А.Х.: Вероятно, такая музыка требует и особых, ранее неизвестных исполнительских средств?
        П.М.: Конечно, многое у Веберна подразумевает и какие-то новые средства исполнения, отчасти еще и не существующие. Одна из жгучих проблем здесь заключается в том, что пока нечем реализовать созданные им объекты выразительности, нечем их артикулировать. Большинство нынешних исполнителей Веберна попросту калечат его музыку. Но их можно отчасти простить, поскольку до сих пор нет тех инженерно-технических средств, которыми мог бы быть полностью воплощен его замысел. Даже Булезу, глубокому знатоку Веберна, пока не удалось добиться того, что здесь необходимо.
       
А.Х.: Таким образом, мы здесь столкнулись с музыкой, обращенной к несуществующему пока инструментарию и к несуществующей акустике?
        П.М.: Даже не к акустике, а к каким-то будущим исполнительским средствам. Всякая новая музыка обязательно порождает - рано или поздно - аутентичные исполнительские средства. В свое время появление ХТК как бы предсказало будущий триумф фортепиано. Так и веберновская музыка - я в этом уверен - приведет к созданию принципиально нового инструментария. И только тогда сна начнет звучать в подлинном виде. Аутентичность исполнения в подобных ситуациях (ХТК, с одной стороны, пьесы Веберна - с другой) как бы не "дана", а только "задана" самой музыкой.
       
А.Х.: Хотелось бы, чтобы вы, пусть кратко, остановились на вопросе о парадоксально сжатых временных структурах у Веберна.
        П.М.: Можно ответить так. Каковы подлинные размеры статуи? Вроде бы небольшие. Но если мы сделаем "развертку", как бы обходя ее вокруг - тогда ее размеры станут иными, гораздо большими. Так и у Веберна: каждый момент времени у него - как бы капля воды, в объемном сверкании которой сосредоточен целый мир. Немного похоже на феномен стереокино. Там важно найти такую точку видения, чтобы отдельные брызги и осколки, из которых состоит его ткань, слились бы в нечто единое. Тогда и возникает объемность изображения. Нечто схожее есть и в музыке Веберна.
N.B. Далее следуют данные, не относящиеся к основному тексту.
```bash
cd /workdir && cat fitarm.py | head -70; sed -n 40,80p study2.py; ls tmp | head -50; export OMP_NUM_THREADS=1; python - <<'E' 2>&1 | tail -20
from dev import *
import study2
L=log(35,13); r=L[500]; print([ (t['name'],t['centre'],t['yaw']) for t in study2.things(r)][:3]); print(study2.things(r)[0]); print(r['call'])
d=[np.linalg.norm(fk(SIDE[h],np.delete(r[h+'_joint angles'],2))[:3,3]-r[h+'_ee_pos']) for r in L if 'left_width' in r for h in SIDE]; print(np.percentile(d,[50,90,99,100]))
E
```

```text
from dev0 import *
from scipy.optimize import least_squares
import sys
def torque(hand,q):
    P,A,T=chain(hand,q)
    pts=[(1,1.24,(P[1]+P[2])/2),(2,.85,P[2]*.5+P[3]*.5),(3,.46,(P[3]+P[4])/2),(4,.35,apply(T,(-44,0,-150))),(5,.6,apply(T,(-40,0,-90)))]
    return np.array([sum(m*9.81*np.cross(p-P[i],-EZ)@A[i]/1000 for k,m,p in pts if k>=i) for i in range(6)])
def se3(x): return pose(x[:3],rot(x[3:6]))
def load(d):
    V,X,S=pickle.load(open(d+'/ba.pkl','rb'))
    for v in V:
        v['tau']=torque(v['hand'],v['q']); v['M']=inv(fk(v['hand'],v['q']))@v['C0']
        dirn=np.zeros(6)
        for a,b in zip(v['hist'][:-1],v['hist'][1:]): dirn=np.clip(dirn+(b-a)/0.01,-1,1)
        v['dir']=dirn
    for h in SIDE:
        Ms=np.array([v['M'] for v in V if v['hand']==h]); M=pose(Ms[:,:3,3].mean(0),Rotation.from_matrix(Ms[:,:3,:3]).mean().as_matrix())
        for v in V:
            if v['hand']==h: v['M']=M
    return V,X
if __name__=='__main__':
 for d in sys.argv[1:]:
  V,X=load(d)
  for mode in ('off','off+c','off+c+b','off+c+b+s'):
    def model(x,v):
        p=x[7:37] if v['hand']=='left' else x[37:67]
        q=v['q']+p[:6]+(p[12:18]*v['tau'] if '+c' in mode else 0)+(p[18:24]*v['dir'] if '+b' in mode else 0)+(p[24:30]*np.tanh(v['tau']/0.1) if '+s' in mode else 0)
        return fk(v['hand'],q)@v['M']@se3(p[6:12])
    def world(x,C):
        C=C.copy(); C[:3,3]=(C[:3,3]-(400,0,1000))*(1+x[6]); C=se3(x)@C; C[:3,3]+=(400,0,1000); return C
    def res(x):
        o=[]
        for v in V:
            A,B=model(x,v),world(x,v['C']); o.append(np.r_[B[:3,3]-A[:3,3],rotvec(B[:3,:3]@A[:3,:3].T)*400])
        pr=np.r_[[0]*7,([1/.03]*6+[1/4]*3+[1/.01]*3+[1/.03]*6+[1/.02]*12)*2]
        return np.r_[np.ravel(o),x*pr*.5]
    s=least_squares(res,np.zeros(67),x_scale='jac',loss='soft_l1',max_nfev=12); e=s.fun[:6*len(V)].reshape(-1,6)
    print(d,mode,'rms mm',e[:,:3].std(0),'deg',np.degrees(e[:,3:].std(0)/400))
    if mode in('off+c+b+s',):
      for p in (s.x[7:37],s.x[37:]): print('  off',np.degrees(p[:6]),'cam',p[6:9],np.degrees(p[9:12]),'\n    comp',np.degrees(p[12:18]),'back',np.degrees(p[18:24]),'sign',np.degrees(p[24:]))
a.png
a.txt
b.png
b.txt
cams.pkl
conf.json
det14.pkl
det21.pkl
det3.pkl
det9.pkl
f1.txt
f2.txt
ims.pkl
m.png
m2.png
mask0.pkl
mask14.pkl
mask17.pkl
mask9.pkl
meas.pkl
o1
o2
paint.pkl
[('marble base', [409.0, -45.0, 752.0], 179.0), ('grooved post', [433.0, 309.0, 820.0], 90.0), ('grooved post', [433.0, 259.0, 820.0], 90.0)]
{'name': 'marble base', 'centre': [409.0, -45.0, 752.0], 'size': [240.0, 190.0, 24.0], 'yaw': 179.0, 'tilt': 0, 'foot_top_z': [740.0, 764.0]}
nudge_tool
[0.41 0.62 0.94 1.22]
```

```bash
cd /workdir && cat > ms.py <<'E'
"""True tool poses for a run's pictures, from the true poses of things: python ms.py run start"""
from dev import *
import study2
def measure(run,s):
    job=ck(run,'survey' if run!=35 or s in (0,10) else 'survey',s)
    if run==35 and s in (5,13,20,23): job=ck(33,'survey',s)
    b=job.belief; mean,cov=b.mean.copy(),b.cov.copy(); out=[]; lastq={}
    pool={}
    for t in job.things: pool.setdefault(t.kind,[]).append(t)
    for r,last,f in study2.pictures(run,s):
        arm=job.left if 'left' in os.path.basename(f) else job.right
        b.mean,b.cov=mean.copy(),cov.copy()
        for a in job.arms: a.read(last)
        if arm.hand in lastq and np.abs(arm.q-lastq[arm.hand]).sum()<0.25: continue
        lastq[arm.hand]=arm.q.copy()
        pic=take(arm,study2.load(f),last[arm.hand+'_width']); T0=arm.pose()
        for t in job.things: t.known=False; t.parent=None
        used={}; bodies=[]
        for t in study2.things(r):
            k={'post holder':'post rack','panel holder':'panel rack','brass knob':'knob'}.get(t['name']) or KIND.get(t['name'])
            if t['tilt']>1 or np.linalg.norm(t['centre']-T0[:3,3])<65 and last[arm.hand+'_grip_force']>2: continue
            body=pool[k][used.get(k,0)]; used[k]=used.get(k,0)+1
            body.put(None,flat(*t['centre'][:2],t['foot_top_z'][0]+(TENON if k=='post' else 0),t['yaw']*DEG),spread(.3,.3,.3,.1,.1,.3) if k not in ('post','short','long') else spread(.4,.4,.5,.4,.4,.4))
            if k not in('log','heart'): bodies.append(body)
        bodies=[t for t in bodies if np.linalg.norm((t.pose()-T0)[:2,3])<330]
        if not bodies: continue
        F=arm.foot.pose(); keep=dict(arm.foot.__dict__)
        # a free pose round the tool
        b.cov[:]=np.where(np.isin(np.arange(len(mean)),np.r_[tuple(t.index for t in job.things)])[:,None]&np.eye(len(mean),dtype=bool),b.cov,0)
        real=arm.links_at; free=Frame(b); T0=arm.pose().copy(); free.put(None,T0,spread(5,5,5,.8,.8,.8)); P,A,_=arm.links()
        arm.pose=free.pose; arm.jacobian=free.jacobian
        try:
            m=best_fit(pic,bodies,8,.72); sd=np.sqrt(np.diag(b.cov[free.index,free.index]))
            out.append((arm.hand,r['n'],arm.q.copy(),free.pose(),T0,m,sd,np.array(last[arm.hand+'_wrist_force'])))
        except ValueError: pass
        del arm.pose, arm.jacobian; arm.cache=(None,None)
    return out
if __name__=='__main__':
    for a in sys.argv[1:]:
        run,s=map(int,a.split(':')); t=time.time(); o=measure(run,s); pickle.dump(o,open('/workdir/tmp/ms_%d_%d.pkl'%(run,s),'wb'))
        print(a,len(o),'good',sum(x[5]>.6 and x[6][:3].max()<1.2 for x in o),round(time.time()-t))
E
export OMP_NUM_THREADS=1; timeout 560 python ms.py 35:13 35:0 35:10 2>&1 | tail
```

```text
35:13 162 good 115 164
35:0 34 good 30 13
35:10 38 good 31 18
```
Ну а если бы реальный размер "капли" вдруг резко вырос, то она превратилась бы просто в "лужу", в которой мир предстает плоским. Веберновские "фрагменты" потому так сжаты и малы, что только при данных условиях они становятся "круглыми" как капля. Тем самым, его конструкции таковы, что, чем они по реальному размеру меньше, тем они по смыслу больше, то есть объемнее.
        Кроме того, здесь все необходимо связывать с определенным типом звуковысотной ткани, которая - по отношению к классической гармонии - напоминает перевернутую пирамиду. У Веберна основными становятся интервалы острые, диссонантные (малые секунды и большие септимы), тогда как, скажем, мажорное трезвучие, квинта и терция у него как бы рождаются заново, но уже как очень сложные образования, вроде сверхдиссонансов (диатоника в этом случае меняет "прописку", поселяется как бы "по ту сторону" хроматики).
        Нечто подобное происходит и с музыкальным временем - все так же перевернуто с ног на голову: чем меньше, тем больше. Но все это - подчеркиваю - происходит у Веберна не намеренно. Его вело то же, что вело и Баха - как целостное слышание формы, так и исполнение предназначения, которое как бы решает все за композитора...
       
А.Х.: Теперь наш разговор переходит в плоскость проблем исполнительских, и будет естественно, если мы начнем его с обсуждения такой ключевой фигуры как Глен Гульд, И здесь сразу намечается ряд вопросов. С одной стороны, Гульд несомненно приблизил нас к подлинному Баху, с другой - уйдя от традиционных академических и романтических интерпретаций - он как бы и отдалил нас от него. Не есть ли в этом пример одного из принципиальных парадоксов исполнительства: "приближая", оно неизбежно вместе с тем и "удаляет" нас от исполняемого автора?
        П.М.: Прежде всего следует уточнить саму постановку вопроса. Дело в том, что в чистом виде исполнителей и композиторов, то есть чистых "Моисеев" и "Ааронов" не бывает. И самое важное и интересное - не в противопоставлении одного другому, замысла - исполнению, но в многомерном поле взаимосвязей между ними. Ведь во всяком деле есть и замысел и воплощение; так и в музыке - как внутри самой композиции так и внутри исполнения. Уже в процессе сочинения, реализуя его на бумаге, композитор "исполняет" его. То же и в исполнительстве: и тут присутствует "композиция", то есть человек формирует замысел своего исполнения, компонует его как архитектор. Понятно, удельный вес этой стадии различен у разных исполнителей: у Бузони, Юдиной (исполнителей с композиторской хваткой) он был огромен, а, допустим, у Рейзенауэра, Барера дело обстояло совсем иначе. Встречаются, наверно, и чистые импровизаторы, которые возбуждаются только выходя на эстраду, в соприкосновении с публикой и инструментом.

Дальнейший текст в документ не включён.